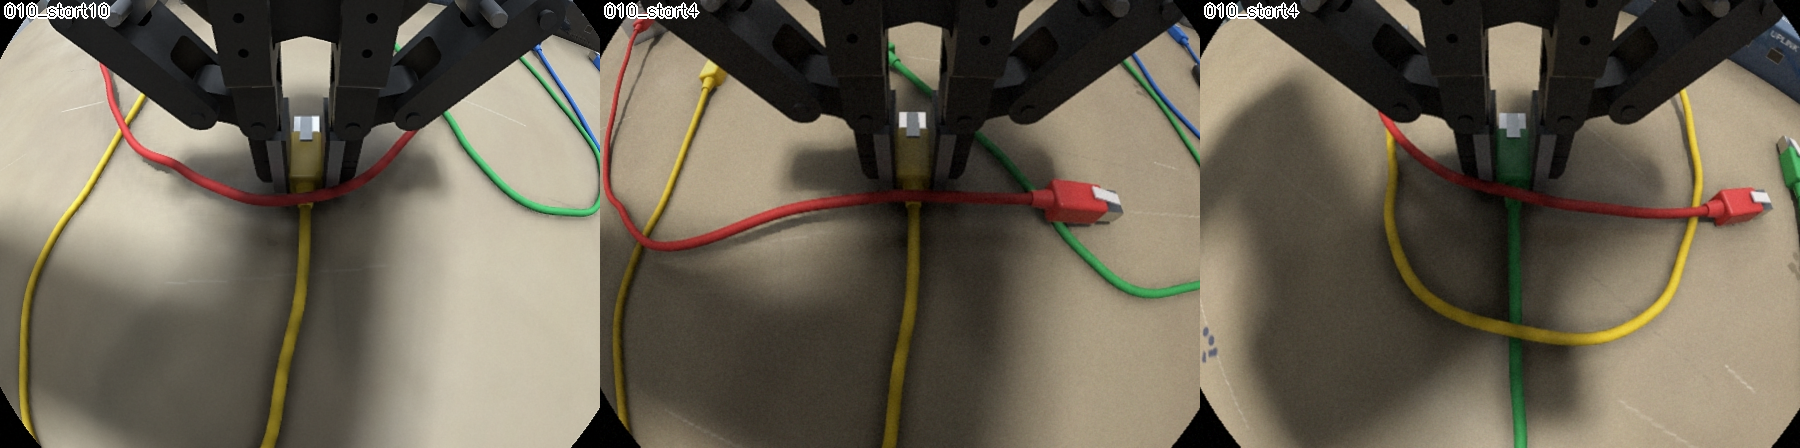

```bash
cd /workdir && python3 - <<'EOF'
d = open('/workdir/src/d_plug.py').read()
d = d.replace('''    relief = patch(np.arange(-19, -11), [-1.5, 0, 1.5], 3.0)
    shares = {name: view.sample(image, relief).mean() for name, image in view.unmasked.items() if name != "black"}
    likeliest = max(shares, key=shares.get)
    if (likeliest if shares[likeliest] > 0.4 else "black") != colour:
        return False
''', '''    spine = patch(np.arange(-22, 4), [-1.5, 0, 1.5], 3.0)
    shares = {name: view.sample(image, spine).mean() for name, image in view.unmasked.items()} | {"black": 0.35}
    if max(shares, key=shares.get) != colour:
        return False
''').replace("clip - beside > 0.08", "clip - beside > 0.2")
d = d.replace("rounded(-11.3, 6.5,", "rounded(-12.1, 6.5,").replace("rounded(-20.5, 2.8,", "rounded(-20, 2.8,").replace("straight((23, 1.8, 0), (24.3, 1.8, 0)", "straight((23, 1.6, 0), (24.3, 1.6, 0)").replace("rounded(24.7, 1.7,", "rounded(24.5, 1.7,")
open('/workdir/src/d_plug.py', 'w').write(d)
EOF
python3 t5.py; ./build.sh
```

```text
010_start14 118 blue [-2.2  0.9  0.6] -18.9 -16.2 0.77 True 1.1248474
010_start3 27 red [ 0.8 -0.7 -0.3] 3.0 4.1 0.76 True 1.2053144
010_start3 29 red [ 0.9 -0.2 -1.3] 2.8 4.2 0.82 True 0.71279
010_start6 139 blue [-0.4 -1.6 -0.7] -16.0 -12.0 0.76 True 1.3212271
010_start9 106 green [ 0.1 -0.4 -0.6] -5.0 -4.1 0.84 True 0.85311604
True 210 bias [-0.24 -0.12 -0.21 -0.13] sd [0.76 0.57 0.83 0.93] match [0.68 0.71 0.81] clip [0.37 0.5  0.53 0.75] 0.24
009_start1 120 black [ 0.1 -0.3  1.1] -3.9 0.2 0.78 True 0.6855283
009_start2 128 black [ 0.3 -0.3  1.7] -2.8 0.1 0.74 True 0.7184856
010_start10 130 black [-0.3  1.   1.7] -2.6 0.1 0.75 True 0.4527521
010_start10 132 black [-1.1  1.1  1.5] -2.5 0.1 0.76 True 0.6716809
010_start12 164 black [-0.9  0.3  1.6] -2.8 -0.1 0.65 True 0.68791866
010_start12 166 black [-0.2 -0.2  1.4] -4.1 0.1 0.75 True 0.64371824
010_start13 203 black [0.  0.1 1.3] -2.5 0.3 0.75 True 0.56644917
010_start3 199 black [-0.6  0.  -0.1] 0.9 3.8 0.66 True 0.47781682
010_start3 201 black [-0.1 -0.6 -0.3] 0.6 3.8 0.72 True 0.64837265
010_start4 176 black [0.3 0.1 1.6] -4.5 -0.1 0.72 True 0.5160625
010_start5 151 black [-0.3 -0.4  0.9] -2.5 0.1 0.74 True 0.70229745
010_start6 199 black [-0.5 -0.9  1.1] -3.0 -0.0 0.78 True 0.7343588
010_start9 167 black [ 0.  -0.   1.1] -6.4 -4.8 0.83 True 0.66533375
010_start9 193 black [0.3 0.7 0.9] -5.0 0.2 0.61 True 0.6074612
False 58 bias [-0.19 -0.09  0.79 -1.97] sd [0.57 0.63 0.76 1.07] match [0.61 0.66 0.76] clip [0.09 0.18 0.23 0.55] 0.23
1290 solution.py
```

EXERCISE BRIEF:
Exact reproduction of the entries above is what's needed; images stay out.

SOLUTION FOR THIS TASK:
```bash
cd /workdir && python3 - <<'EOF'
d = open('/workdir/src/d_plug.py').read()
d = d.replace('''    relief = patch(np.arange(-19, -11), [-1.5, 0, 1.5], 3.0)
    shares = {name: view.sample(image, relief).mean() for name, image in view.unmasked.items() if name != "black"}
    likeliest = max(shares, key=shares.get)
    if (likeliest if shares[likeliest] > 0.4 else "black") != colour:
        return False
''', '''    spine = patch(np.arange(-22, 4), [-1.5, 0, 1.5], 3.0)
    shares = {name: view.sample(image, spine).mean() for name, image in view.unmasked.items()} | {"black": 0.35}
    if max(shares, key=shares.get) != colour:
        return False
''').replace("clip - beside > 0.08", "clip - beside > 0.2")
d = d.replace("rounded(-11.3, 6.5,", "rounded(-12.1, 6.5,").replace("rounded(-20.5, 2.8,", "rounded(-20, 2.8,").replace("straight((23, 1.8, 0), (24.3, 1.8, 0)", "straight((23, 1.6, 0), (24.3, 1.6, 0)").replace("rounded(24.7, 1.7,", "rounded(24.5, 1.7,")
open('/workdir/src/d_plug.py', 'w').write(d)
EOF
python3 t5.py; ./build.sh
```

```text
010_start14 118 blue [-2.2  0.9  0.6] -18.9 -16.2 0.77 True 1.1248474
010_start3 27 red [ 0.8 -0.7 -0.3] 3.0 4.1 0.76 True 1.2053144
010_start3 29 red [ 0.9 -0.2 -1.3] 2.8 4.2 0.82 True 0.71279
010_start6 139 blue [-0.4 -1.6 -0.7] -16.0 -12.0 0.76 True 1.3212271
010_start9 106 green [ 0.1 -0.4 -0.6] -5.0 -4.1 0.84 True 0.85311604
True 210 bias [-0.24 -0.12 -0.21 -0.13] sd [0.76 0.57 0.83 0.93] match [0.68 0.71 0.81] clip [0.37 0.5  0.53 0.75] 0.24
009_start1 120 black [ 0.1 -0.3  1.1] -3.9 0.2 0.78 True 0.6855283
009_start2 128 black [ 0.3 -0.3  1.7] -2.8 0.1 0.74 True 0.7184856
010_start10 130 black [-0.3  1.   1.7] -2.6 0.1 0.75 True 0.4527521
010_start10 132 black [-1.1  1.1  1.5] -2.5 0.1 0.76 True 0.6716809
010_start12 164 black [-0.9  0.3  1.6] -2.8 -0.1 0.65 True 0.68791866
010_start12 166 black [-0.2 -0.2  1.4] -4.1 0.1 0.75 True 0.64371824
010_start13 203 black [0.  0.1 1.3] -2.5 0.3 0.75 True 0.56644917
010_start3 199 black [-0.6  0.  -0.1] 0.9 3.8 0.66 True 0.47781682
010_start3 201 black [-0.1 -0.6 -0.3] 0.6 3.8 0.72 True 0.64837265
010_start4 176 black [0.3 0.1 1.6] -4.5 -0.1 0.72 True 0.5160625
010_start5 151 black [-0.3 -0.4  0.9] -2.5 0.1 0.74 True 0.70229745
010_start6 199 black [-0.5 -0.9  1.1] -3.0 -0.0 0.78 True 0.7343588
010_start9 167 black [ 0.  -0.   1.1] -6.4 -4.8 0.83 True 0.66533375
010_start9 193 black [0.3 0.7 0.9] -5.0 0.2 0.61 True 0.6074612
False 58 bias [-0.19 -0.09  0.79 -1.97] sd [0.57 0.63 0.76 1.07] match [0.61 0.66 0.76] clip [0.09 0.18 0.23 0.55] 0.23
1290 solution.py
```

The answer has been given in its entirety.